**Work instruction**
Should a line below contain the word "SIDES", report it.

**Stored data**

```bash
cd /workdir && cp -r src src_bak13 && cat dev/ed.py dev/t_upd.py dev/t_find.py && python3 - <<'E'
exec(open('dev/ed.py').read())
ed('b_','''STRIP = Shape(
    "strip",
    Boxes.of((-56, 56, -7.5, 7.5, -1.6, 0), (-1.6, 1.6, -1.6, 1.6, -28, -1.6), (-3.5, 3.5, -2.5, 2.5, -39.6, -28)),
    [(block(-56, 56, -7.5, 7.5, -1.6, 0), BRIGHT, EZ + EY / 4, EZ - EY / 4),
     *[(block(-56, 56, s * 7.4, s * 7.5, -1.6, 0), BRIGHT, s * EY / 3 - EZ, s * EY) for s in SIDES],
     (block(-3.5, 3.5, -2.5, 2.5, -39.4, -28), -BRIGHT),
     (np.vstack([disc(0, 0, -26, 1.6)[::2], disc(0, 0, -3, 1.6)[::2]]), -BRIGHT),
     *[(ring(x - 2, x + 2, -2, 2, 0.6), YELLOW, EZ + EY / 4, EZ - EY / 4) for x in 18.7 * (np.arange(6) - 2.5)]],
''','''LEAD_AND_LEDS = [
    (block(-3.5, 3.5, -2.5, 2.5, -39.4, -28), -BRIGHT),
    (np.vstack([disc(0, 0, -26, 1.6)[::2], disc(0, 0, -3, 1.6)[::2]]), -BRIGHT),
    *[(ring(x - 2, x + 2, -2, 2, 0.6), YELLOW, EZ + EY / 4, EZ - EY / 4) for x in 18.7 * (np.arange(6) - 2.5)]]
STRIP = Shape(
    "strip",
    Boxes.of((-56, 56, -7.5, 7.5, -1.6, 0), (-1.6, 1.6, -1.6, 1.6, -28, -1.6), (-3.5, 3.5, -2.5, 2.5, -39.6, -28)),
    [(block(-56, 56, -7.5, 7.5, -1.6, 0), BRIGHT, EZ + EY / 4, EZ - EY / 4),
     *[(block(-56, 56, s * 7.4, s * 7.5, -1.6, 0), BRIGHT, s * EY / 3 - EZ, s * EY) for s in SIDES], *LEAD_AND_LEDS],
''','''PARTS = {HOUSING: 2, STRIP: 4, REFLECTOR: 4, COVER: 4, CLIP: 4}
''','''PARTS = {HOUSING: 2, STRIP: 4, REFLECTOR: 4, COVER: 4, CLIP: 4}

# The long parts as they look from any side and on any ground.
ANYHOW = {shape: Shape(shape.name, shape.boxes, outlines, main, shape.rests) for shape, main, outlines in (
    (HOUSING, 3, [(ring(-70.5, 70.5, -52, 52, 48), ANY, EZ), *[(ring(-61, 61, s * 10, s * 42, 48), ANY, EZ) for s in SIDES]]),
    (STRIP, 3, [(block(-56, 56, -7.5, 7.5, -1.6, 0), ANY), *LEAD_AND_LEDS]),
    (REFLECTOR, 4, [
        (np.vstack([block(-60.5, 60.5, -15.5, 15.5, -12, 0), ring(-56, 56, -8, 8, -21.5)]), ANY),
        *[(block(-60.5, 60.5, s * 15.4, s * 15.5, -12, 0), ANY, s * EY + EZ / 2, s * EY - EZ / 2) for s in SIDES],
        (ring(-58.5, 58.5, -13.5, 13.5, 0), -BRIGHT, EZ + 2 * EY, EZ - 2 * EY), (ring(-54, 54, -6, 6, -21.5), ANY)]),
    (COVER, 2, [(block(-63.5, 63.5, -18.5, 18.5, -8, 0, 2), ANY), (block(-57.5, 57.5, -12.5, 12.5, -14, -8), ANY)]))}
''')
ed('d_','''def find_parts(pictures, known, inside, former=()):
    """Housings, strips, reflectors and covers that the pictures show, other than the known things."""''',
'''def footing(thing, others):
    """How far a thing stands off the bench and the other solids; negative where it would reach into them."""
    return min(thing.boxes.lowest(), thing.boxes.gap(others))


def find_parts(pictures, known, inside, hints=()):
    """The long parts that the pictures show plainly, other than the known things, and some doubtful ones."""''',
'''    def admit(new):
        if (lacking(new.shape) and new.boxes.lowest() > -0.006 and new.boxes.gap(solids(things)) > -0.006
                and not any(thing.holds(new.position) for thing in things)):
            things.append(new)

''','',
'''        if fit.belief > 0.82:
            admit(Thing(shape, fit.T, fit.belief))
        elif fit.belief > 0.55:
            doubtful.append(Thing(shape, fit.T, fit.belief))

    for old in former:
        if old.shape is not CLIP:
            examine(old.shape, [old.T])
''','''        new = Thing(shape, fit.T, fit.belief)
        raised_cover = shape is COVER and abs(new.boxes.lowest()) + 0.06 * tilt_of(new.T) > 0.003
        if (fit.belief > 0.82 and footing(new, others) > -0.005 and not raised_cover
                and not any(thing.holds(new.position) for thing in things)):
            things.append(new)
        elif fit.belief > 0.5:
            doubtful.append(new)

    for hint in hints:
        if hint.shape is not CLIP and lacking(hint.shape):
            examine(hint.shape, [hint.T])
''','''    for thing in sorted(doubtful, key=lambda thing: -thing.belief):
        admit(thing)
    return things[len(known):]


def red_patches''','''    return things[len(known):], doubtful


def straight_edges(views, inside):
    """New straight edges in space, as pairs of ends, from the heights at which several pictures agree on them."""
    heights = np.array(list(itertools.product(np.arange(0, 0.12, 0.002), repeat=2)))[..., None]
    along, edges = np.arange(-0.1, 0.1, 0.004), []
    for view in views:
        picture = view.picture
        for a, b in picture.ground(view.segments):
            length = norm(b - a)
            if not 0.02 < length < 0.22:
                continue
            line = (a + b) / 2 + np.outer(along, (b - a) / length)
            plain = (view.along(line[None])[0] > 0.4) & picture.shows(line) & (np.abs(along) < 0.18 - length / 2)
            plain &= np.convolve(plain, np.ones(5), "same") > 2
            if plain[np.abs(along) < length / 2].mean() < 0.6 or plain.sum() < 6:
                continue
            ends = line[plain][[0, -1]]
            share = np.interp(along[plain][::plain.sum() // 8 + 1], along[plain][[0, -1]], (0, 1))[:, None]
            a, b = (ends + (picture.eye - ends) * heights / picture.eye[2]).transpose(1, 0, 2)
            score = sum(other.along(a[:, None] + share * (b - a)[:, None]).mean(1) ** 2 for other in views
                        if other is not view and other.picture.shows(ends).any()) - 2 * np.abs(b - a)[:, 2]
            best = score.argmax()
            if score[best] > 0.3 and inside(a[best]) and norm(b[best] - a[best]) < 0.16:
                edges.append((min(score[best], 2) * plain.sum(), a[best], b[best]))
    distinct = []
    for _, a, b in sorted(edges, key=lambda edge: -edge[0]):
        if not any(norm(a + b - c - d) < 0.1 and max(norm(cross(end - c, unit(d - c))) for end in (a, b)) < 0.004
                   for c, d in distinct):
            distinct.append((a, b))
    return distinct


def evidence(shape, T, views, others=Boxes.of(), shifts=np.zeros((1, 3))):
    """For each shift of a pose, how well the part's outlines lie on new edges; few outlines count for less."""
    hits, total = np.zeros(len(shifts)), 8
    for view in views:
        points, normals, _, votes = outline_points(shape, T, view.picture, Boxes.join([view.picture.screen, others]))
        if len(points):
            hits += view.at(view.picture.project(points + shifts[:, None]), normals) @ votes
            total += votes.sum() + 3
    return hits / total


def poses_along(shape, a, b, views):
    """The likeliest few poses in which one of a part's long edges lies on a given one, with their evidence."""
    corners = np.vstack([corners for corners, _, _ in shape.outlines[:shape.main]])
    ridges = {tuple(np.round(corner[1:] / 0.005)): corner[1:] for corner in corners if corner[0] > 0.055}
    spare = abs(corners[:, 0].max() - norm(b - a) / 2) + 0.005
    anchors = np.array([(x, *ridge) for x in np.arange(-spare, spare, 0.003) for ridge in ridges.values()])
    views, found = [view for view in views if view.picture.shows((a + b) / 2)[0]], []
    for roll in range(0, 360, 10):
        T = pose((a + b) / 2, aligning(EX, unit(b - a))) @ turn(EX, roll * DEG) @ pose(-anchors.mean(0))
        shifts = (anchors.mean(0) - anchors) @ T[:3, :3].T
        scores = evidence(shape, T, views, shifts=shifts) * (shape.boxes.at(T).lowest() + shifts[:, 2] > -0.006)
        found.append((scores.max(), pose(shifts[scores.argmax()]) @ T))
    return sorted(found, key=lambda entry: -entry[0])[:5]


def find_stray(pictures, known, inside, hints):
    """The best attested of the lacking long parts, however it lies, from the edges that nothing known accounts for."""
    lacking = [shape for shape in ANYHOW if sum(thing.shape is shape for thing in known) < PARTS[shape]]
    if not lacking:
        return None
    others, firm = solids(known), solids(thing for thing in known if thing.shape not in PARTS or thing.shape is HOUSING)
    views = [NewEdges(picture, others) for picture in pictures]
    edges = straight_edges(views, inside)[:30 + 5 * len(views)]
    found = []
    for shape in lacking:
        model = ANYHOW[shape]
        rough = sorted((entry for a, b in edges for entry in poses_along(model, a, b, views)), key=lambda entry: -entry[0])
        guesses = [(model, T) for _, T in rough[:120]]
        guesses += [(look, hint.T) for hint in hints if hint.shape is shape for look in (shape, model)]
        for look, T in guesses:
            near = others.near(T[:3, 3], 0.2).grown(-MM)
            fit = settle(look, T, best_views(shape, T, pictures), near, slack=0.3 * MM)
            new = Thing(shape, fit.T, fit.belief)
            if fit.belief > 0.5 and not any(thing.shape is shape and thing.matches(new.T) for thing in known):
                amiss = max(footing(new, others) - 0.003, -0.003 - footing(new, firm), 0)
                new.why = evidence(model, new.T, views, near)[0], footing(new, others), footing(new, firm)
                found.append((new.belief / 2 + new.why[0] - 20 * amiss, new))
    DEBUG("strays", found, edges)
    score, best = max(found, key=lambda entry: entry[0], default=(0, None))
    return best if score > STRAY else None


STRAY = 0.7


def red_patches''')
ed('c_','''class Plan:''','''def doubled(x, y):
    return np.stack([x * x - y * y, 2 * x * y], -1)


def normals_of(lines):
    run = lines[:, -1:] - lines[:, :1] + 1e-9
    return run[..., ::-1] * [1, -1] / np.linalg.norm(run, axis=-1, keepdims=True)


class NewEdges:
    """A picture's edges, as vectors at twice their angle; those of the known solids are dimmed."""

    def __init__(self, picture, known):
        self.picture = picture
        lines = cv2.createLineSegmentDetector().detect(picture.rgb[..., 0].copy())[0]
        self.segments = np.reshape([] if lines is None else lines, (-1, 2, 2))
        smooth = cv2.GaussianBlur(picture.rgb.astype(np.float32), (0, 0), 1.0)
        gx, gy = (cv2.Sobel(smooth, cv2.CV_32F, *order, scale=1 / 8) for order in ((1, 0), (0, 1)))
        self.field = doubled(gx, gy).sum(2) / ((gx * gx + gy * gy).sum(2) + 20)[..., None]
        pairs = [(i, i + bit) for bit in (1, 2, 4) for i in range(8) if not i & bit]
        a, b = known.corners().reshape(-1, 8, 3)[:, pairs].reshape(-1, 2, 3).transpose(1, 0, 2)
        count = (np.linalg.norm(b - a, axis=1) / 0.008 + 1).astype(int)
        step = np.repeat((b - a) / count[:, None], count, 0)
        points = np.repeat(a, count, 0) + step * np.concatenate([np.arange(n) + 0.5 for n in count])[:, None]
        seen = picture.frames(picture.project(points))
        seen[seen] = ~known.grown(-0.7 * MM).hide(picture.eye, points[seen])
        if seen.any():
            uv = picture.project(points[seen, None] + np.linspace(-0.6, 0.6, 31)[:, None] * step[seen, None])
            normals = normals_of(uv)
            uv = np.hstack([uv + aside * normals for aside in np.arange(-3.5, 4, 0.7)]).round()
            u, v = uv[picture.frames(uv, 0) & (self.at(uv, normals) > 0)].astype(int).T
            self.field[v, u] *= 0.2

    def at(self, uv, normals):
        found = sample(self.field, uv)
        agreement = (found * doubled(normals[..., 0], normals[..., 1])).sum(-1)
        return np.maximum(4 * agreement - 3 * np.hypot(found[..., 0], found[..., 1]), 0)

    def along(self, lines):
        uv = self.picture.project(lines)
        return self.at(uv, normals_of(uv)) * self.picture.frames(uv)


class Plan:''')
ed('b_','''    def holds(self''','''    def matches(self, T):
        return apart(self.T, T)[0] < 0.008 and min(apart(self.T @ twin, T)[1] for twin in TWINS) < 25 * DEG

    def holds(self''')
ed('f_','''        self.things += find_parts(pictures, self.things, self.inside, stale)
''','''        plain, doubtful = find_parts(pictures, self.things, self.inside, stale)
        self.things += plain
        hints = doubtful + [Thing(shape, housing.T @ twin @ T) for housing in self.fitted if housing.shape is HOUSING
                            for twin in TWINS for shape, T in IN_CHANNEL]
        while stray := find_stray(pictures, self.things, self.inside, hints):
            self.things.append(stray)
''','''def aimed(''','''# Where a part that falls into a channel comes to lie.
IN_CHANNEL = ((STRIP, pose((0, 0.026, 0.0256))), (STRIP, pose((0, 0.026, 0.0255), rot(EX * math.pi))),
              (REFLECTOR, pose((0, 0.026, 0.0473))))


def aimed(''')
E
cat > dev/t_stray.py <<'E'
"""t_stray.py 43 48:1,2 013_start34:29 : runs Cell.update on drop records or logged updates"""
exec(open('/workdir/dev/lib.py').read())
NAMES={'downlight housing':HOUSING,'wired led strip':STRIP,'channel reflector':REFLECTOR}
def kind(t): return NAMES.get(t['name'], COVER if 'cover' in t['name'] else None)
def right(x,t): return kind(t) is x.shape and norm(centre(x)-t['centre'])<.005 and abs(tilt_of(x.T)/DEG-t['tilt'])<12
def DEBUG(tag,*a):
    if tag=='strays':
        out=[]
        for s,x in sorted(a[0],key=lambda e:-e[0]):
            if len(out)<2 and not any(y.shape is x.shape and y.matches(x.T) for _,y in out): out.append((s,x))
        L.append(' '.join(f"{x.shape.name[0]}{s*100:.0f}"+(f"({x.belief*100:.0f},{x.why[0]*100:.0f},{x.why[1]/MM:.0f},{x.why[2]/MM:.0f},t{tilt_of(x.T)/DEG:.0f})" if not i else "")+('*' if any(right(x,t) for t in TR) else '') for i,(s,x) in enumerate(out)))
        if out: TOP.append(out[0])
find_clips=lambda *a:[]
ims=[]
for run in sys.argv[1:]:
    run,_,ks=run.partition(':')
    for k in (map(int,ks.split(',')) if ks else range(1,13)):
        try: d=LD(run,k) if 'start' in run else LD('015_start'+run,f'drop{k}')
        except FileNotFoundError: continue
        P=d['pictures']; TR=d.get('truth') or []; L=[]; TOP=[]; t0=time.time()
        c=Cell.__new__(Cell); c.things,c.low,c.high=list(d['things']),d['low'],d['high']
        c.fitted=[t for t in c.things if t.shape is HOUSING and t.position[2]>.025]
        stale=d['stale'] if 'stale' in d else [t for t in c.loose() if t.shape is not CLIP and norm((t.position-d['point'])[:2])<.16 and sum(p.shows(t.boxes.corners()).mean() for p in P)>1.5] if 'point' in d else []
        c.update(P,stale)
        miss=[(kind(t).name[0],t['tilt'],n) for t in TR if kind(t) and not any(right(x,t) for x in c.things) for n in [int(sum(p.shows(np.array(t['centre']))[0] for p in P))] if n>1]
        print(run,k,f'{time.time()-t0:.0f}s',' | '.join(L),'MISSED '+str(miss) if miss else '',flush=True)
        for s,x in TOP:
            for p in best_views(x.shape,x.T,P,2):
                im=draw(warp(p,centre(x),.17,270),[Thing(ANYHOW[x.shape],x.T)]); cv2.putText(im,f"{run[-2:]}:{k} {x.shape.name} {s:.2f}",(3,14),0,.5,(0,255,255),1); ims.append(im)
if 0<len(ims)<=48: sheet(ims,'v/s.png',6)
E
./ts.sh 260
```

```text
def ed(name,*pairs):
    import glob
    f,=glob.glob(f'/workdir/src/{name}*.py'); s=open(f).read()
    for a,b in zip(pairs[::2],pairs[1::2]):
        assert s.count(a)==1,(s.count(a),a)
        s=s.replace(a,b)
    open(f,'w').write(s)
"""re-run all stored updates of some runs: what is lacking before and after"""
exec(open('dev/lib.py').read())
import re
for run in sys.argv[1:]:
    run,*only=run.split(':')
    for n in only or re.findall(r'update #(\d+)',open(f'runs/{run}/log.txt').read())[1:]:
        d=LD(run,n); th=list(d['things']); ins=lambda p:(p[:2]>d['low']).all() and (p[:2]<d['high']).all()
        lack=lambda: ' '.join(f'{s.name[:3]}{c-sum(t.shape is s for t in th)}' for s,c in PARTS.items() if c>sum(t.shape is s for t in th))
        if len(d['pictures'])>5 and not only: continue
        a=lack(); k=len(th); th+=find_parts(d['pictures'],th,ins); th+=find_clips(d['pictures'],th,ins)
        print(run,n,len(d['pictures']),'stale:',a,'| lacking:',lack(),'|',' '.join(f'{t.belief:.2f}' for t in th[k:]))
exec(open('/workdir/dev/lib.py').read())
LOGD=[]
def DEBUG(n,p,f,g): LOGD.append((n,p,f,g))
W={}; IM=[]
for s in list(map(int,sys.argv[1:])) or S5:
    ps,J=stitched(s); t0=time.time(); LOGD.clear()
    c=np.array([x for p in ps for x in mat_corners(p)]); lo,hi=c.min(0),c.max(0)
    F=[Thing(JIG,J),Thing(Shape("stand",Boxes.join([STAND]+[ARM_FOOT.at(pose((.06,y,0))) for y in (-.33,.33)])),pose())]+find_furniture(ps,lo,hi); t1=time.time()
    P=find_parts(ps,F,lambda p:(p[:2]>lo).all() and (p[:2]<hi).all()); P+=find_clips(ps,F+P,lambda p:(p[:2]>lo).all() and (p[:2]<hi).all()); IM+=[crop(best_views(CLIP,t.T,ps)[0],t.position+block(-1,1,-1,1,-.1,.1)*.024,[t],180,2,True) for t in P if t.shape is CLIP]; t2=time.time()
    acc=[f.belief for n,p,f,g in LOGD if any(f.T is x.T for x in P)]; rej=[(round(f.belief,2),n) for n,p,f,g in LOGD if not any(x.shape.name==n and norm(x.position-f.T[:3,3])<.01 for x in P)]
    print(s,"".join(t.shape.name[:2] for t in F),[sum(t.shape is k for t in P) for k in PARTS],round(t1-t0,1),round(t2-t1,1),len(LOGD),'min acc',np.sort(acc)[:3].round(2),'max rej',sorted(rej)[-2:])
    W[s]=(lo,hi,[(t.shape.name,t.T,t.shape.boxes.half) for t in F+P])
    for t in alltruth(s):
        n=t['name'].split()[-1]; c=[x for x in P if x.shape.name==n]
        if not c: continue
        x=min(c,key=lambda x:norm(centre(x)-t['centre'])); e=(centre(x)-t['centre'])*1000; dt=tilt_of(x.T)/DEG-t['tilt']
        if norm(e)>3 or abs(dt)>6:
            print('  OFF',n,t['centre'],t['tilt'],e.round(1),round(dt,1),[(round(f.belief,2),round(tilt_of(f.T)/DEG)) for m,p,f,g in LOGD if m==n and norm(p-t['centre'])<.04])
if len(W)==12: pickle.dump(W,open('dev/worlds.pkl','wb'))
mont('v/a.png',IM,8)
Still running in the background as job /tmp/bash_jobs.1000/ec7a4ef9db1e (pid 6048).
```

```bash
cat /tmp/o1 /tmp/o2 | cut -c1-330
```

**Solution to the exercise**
     *[(block(-56, 56, s * 7.4, s * 7.5, -1.6, 0), BRIGHT, s * EY / 3 - EZ, s * EY) for s in SIDES],
     *[(block(-56, 56, s * 7.4, s * 7.5, -1.6, 0), BRIGHT, s * EY / 3 - EZ, s * EY) for s in SIDES], *LEAD_AND_LEDS],
    (HOUSING, 3, [(ring(-70.5, 70.5, -52, 52, 48), ANY, EZ), *[(ring(-61, 61, s * 10, s * 42, 48), ANY, EZ) for s in SIDES]]),
        *[(block(-60.5, 60.5, s * 15.4, s * 15.5, -12, 0), ANY, s * EY + EZ / 2, s * EY - EZ / 2) for s in SIDES],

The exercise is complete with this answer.